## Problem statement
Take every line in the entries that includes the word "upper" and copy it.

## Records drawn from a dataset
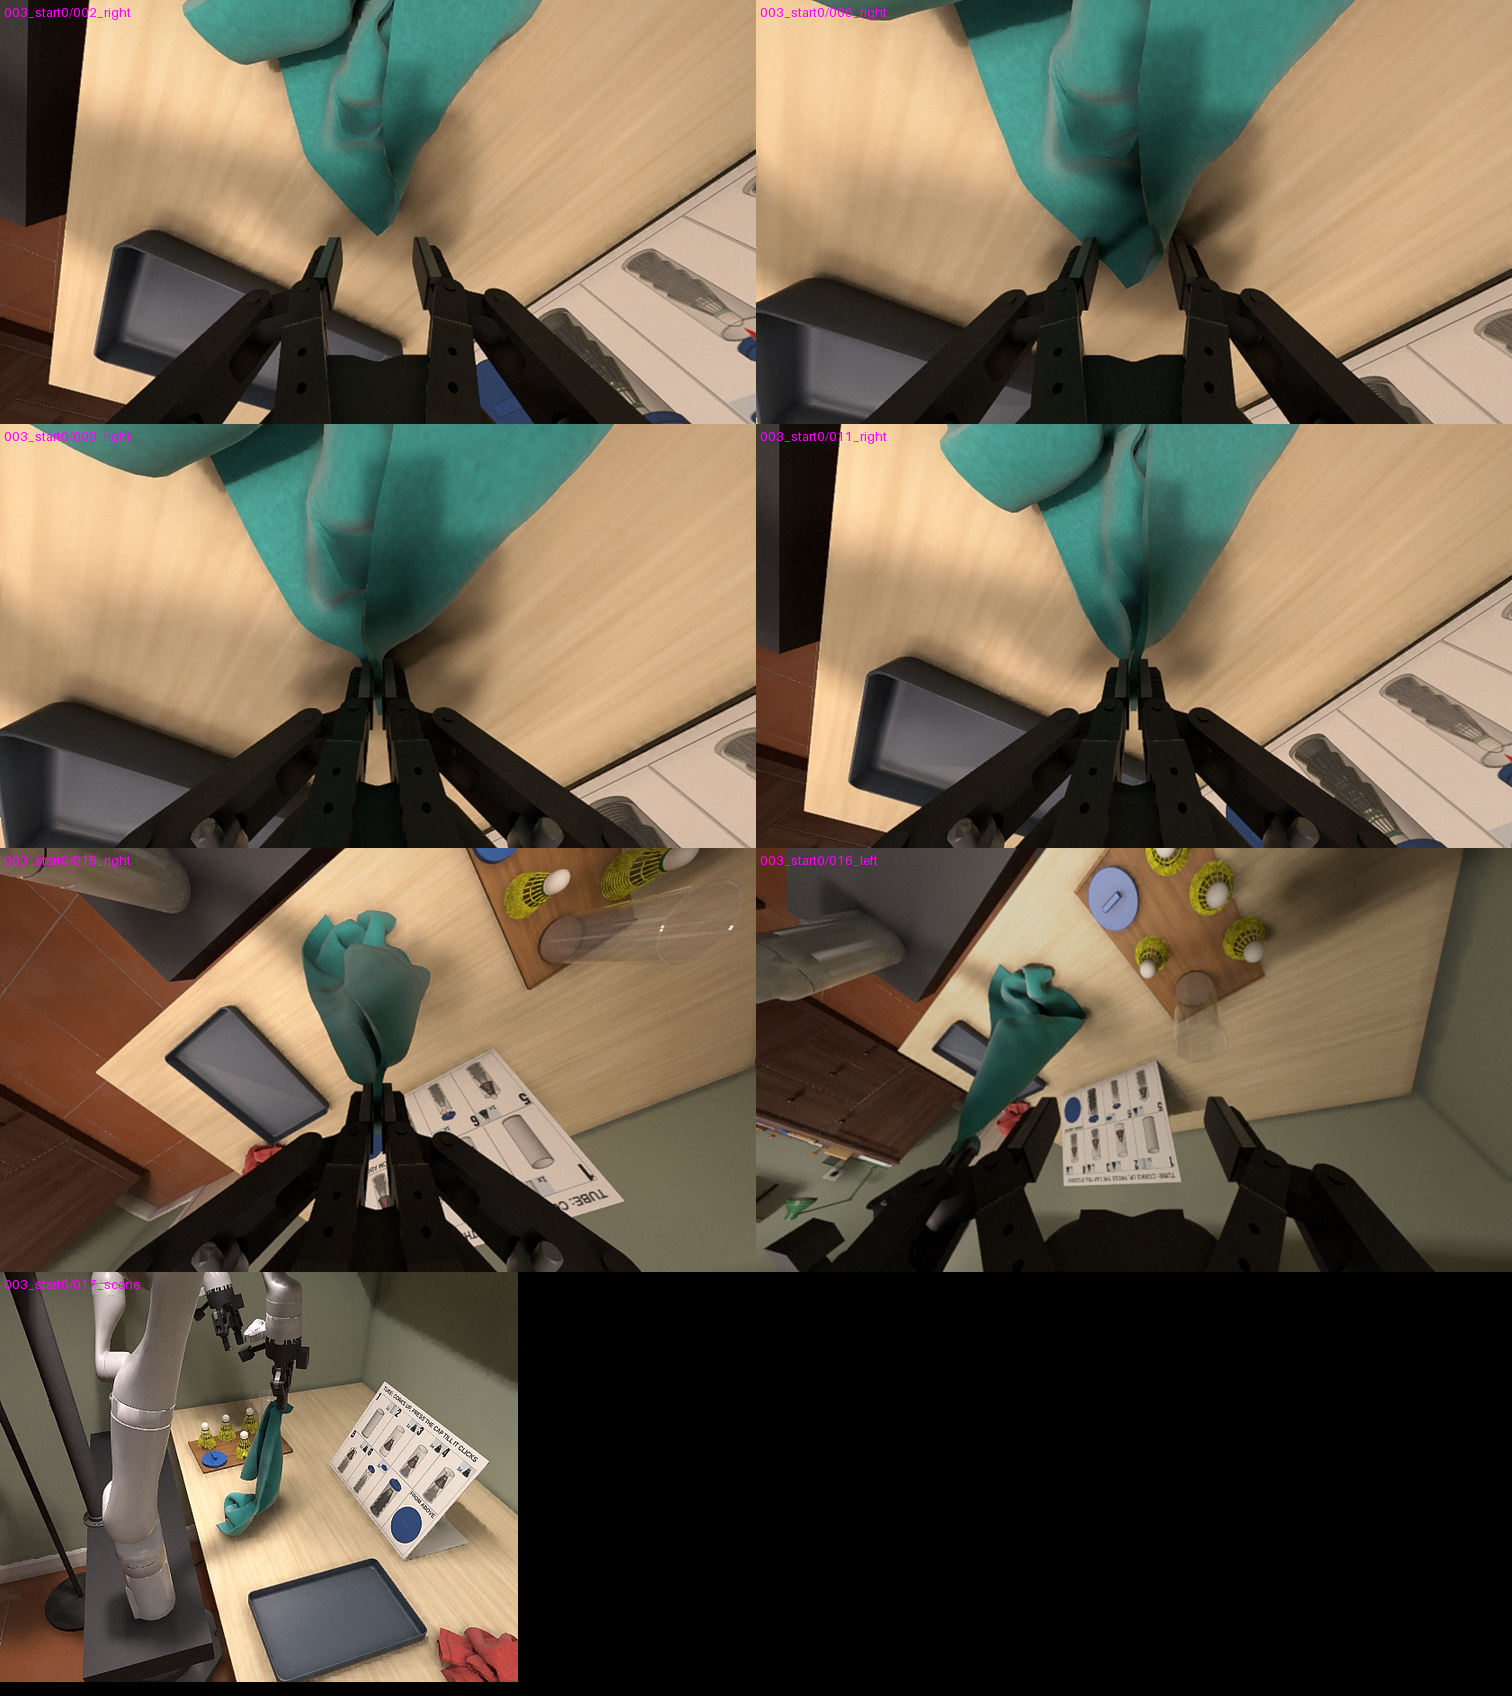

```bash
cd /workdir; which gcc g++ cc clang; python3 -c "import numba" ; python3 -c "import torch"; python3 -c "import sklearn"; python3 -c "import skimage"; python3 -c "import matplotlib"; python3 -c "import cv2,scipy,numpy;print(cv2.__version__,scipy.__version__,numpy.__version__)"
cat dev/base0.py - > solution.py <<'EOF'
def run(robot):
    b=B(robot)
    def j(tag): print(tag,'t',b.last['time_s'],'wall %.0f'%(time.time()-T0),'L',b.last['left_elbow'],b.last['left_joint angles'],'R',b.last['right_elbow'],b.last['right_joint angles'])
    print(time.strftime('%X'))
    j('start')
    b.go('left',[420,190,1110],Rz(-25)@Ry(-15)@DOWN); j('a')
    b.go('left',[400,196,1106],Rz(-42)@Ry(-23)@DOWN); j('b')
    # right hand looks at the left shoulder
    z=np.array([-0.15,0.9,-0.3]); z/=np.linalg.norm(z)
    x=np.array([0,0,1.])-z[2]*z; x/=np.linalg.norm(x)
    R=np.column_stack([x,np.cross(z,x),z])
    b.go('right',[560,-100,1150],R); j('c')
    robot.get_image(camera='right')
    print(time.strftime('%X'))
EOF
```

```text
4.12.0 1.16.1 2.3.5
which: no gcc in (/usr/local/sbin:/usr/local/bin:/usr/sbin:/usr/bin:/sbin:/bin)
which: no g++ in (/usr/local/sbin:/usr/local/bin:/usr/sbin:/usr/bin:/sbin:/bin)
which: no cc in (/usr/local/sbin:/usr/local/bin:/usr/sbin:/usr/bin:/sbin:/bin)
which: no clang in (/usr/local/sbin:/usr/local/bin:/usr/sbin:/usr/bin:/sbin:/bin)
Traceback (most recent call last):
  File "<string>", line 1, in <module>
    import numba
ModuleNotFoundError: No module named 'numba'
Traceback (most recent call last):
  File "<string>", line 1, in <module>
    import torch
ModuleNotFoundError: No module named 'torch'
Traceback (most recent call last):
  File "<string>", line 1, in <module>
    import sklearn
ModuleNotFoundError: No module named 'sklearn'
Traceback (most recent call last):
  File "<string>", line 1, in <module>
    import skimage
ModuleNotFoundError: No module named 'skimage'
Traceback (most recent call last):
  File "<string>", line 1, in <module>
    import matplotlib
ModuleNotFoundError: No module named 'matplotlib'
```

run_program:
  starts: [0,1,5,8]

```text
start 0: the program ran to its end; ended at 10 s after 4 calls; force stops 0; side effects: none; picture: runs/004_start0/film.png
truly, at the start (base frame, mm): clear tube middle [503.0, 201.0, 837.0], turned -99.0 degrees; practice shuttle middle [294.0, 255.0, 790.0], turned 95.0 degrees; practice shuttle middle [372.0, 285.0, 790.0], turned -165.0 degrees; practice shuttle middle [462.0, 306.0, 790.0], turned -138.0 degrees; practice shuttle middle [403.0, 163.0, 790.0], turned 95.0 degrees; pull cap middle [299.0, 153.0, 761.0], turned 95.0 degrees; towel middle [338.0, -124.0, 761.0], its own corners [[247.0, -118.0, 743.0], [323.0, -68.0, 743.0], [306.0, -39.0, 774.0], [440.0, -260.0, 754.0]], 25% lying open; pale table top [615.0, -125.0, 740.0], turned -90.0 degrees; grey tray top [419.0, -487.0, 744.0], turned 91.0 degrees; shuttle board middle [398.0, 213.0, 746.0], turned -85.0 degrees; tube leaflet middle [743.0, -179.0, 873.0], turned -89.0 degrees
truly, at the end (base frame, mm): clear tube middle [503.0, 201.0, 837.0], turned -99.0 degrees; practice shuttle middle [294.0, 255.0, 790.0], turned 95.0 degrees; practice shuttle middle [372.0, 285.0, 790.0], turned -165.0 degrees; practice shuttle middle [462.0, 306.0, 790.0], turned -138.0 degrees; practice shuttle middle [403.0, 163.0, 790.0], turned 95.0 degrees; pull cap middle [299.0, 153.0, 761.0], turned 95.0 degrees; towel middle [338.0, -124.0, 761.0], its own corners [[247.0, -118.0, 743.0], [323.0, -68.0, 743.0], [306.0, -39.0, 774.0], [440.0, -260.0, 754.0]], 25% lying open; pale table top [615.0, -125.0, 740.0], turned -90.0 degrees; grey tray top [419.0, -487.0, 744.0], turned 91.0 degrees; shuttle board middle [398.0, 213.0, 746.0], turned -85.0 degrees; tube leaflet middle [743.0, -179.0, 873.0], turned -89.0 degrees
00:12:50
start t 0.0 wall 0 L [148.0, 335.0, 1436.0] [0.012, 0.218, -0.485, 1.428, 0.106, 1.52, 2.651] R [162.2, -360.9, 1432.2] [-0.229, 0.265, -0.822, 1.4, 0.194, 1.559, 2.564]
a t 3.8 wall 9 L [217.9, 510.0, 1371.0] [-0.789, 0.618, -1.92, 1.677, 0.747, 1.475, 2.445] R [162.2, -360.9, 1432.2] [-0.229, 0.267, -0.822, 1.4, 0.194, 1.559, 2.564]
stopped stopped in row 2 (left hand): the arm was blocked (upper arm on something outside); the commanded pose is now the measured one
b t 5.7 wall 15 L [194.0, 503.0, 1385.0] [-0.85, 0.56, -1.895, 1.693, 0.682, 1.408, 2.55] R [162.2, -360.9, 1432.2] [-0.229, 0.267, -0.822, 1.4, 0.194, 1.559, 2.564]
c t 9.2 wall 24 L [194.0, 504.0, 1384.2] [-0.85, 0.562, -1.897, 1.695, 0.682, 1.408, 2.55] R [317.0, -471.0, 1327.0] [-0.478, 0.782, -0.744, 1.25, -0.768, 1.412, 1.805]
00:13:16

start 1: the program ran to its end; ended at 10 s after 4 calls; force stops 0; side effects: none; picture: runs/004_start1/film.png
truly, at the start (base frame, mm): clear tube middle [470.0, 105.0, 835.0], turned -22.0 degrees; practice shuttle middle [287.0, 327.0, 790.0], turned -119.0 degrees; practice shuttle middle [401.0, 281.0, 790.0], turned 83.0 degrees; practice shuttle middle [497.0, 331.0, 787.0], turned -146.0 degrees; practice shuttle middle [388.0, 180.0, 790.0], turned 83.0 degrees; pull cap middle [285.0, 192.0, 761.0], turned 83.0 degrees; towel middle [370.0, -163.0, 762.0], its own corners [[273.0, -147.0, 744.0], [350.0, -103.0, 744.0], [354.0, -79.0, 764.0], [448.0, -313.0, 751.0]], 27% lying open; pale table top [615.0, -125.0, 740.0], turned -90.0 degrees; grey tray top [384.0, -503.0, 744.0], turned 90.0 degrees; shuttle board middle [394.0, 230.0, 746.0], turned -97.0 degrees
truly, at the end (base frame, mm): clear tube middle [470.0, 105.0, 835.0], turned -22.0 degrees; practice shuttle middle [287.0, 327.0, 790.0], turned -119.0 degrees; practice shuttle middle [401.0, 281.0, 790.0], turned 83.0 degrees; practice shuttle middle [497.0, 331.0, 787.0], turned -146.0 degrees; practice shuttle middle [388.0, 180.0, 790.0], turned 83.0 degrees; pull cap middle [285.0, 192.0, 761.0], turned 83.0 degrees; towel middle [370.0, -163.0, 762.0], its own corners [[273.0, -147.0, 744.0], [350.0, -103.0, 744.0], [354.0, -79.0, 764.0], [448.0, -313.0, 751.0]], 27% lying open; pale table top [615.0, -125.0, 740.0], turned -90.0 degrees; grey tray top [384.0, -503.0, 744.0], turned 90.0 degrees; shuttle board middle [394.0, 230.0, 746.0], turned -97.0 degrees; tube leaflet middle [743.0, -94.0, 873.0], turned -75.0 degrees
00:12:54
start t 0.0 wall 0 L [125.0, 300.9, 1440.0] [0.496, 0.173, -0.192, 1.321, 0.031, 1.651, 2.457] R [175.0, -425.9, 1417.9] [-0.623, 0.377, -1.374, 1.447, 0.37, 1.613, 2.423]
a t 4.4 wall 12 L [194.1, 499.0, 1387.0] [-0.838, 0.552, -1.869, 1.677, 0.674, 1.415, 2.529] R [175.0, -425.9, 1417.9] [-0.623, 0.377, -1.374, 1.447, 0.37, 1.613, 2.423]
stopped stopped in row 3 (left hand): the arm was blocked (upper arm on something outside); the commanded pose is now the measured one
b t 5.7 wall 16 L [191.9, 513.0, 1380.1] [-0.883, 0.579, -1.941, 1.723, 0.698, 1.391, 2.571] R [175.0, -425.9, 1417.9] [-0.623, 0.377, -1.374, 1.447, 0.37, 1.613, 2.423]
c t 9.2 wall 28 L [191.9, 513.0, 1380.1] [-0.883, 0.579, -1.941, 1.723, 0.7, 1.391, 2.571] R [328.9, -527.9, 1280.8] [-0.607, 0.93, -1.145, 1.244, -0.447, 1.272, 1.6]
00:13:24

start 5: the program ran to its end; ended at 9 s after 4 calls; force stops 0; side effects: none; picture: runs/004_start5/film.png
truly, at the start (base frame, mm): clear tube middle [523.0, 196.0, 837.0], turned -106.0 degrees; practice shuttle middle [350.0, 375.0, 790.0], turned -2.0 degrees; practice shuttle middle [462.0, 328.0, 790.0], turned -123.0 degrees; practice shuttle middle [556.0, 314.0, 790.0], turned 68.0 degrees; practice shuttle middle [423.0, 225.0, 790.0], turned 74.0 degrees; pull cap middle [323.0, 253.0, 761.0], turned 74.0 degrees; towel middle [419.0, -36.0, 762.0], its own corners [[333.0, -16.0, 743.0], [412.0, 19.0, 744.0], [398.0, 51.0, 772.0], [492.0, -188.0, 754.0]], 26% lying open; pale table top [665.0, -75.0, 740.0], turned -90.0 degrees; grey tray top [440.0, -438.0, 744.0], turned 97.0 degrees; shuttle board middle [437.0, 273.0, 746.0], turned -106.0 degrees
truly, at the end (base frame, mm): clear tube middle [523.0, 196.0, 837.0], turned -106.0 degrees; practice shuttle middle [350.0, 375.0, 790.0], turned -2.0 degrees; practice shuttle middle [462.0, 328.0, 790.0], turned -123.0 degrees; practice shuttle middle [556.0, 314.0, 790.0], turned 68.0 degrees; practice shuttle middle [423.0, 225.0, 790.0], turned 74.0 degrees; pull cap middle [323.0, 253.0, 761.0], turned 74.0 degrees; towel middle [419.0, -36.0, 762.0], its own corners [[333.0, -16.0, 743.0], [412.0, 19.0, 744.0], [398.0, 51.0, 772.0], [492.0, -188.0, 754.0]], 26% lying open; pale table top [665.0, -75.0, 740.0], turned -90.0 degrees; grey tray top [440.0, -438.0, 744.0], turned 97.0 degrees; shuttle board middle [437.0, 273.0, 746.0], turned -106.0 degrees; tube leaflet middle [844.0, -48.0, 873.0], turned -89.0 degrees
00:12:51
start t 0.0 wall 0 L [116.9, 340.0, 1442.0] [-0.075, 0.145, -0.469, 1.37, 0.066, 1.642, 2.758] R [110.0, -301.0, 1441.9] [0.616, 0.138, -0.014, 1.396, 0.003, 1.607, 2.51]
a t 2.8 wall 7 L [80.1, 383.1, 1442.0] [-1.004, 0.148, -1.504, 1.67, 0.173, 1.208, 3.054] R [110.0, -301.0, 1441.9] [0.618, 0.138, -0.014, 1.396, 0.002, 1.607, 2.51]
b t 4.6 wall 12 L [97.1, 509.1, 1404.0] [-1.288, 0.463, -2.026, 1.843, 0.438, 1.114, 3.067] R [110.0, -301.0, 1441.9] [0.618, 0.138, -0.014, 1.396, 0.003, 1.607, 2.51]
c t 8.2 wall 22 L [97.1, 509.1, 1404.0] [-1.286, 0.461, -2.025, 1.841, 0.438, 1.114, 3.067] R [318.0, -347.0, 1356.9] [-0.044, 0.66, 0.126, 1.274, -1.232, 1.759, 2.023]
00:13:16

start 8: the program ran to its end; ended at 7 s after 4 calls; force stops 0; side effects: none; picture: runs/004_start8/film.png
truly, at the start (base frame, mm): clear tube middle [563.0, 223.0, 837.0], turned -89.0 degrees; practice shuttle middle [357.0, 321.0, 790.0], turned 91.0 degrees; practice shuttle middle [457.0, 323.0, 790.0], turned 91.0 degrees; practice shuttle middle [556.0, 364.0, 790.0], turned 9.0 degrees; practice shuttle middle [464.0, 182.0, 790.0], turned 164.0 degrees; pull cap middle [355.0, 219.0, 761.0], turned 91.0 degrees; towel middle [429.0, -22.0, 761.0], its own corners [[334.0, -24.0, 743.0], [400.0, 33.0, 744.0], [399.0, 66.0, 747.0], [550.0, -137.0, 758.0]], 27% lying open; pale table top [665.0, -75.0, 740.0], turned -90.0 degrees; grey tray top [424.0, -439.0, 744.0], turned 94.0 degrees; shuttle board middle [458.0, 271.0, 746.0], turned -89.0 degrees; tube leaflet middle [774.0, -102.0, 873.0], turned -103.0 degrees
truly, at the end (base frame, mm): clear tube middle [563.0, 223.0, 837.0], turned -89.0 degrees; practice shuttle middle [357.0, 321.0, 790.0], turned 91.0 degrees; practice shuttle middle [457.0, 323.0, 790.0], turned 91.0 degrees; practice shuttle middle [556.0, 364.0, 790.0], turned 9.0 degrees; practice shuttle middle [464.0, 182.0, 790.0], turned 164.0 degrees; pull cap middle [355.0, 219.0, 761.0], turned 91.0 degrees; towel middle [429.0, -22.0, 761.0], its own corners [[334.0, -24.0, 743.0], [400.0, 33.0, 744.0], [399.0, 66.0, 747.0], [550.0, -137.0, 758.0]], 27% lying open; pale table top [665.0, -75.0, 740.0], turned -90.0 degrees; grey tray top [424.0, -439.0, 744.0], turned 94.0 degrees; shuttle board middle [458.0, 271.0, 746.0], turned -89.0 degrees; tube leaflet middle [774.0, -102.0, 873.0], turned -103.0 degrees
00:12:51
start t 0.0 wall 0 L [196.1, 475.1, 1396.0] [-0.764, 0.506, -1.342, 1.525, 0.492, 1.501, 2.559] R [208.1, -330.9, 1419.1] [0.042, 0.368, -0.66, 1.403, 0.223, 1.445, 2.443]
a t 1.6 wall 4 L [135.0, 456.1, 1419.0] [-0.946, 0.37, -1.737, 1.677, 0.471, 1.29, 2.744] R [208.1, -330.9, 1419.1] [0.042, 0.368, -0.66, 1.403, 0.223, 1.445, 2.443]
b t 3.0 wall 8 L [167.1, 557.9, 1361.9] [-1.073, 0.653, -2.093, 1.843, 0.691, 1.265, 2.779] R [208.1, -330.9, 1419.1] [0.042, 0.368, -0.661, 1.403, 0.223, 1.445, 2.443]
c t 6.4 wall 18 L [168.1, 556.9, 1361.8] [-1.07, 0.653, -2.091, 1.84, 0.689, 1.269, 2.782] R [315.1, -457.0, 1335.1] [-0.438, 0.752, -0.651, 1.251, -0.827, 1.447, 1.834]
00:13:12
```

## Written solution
stopped stopped in row 2 (left hand): the arm was blocked (upper arm on something outside); the commanded pose is now the measured one
stopped stopped in row 3 (left hand): the arm was blocked (upper arm on something outside); the commanded pose is now the measured one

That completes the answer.